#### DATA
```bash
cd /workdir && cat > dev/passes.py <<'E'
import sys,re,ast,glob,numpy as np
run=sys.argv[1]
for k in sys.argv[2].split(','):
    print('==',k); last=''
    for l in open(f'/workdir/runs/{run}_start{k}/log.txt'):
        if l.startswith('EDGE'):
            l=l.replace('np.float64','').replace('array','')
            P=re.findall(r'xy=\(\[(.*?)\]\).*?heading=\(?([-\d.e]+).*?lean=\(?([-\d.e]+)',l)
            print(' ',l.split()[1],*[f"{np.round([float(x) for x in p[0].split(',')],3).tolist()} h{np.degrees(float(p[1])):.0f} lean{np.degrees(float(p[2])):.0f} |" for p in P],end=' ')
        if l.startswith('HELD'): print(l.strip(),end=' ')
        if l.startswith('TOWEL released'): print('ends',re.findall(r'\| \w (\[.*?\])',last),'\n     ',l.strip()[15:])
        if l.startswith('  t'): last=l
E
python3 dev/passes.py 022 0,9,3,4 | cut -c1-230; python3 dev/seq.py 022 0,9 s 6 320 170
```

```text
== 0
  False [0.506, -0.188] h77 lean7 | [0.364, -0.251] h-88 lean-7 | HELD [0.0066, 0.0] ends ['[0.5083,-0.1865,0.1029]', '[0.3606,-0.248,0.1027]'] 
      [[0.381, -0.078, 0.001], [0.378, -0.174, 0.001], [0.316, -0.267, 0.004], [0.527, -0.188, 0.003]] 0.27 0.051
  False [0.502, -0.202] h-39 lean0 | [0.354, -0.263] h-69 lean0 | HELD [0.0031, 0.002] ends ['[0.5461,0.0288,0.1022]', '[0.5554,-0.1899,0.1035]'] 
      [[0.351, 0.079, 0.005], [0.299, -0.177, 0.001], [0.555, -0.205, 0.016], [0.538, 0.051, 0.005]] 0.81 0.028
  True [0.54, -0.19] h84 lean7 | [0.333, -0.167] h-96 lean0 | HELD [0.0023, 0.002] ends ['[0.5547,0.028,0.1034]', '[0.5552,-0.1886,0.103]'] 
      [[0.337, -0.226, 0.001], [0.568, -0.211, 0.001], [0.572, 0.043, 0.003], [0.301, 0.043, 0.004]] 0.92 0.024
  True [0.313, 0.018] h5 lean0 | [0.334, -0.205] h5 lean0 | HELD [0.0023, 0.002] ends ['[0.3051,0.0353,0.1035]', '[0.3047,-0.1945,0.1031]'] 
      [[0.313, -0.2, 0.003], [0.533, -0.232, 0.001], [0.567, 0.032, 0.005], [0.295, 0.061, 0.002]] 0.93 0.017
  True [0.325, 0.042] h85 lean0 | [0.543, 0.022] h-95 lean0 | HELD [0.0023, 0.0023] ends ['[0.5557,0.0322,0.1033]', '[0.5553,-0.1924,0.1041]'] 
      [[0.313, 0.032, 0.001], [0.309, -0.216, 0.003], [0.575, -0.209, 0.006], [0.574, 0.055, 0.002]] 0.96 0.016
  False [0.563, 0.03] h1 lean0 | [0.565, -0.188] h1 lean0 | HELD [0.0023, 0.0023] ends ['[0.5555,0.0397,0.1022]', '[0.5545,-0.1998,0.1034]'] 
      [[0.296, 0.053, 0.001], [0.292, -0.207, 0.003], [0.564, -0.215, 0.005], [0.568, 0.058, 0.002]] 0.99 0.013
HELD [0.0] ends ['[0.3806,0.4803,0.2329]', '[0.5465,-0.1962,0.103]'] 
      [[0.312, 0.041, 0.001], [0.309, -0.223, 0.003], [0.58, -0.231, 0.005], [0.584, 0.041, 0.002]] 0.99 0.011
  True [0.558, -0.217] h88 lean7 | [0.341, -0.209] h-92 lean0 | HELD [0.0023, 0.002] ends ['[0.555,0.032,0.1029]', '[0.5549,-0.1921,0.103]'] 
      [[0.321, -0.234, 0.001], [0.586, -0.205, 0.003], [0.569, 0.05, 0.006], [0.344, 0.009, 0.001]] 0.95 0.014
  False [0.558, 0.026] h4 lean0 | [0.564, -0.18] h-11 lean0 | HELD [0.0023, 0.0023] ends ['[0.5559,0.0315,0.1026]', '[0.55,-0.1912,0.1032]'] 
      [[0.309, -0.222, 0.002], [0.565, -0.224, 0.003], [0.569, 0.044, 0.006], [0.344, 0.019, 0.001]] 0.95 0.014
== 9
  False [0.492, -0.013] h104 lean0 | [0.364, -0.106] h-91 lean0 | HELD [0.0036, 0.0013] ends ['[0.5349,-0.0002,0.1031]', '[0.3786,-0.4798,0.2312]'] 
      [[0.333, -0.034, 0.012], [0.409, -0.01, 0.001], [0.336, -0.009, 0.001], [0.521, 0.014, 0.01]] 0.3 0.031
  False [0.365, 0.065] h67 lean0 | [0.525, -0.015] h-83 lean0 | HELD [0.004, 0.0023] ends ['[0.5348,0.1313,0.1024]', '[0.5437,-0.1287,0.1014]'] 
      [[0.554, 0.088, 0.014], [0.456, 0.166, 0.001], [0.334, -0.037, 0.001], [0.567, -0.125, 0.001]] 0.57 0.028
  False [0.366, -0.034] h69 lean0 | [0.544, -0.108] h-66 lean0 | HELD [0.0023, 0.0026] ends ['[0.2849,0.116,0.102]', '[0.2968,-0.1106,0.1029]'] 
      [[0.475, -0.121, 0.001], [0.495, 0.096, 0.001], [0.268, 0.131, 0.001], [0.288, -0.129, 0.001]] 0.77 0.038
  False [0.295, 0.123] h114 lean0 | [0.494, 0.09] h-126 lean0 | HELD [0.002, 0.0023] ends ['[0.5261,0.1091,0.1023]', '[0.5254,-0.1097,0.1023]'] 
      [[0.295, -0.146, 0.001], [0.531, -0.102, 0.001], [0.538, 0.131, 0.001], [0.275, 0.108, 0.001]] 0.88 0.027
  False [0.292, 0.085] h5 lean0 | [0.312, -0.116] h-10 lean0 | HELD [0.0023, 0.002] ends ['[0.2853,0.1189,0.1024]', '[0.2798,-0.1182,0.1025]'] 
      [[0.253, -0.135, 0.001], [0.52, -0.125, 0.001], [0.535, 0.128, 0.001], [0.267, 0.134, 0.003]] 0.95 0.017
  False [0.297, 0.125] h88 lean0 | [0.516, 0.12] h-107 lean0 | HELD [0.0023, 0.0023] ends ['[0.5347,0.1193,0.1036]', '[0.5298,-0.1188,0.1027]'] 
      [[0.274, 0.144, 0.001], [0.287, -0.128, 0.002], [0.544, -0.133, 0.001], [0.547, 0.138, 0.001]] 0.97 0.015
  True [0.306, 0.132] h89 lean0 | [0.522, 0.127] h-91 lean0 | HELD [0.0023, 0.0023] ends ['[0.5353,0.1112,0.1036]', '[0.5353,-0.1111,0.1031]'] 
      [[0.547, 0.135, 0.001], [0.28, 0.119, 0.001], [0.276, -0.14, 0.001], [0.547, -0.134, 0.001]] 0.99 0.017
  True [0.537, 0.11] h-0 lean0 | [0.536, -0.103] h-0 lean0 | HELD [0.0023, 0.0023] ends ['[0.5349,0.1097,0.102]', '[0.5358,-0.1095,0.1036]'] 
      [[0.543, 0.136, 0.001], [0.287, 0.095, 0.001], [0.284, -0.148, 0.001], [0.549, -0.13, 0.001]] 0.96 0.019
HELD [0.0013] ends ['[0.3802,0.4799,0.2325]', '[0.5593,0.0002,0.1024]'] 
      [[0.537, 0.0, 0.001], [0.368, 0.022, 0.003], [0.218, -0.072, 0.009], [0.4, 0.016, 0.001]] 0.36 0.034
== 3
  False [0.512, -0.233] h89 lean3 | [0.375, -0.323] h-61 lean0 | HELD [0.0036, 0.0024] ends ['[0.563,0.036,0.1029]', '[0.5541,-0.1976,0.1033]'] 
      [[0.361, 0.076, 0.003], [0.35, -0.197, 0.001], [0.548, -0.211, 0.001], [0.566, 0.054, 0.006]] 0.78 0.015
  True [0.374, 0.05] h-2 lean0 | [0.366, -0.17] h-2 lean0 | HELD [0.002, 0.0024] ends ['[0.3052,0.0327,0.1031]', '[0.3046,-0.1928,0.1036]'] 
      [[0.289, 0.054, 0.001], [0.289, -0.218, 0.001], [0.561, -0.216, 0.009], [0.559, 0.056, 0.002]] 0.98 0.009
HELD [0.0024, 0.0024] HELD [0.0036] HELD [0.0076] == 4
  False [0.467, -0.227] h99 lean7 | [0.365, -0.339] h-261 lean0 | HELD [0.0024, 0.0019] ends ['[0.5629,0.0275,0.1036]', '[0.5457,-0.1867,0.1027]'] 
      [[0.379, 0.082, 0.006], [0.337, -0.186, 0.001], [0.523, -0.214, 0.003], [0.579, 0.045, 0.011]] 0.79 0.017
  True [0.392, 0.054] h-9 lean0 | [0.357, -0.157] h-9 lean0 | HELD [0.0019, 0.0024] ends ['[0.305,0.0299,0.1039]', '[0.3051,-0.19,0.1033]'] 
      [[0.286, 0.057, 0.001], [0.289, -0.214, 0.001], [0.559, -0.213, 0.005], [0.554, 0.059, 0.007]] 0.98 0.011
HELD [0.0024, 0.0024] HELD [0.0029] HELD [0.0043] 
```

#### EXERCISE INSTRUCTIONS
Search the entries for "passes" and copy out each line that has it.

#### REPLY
cd /workdir && cat > dev/passes.py <<'E'
python3 dev/passes.py 022 0,9,3,4 | cut -c1-230; python3 dev/seq.py 022 0,9 s 6 320 170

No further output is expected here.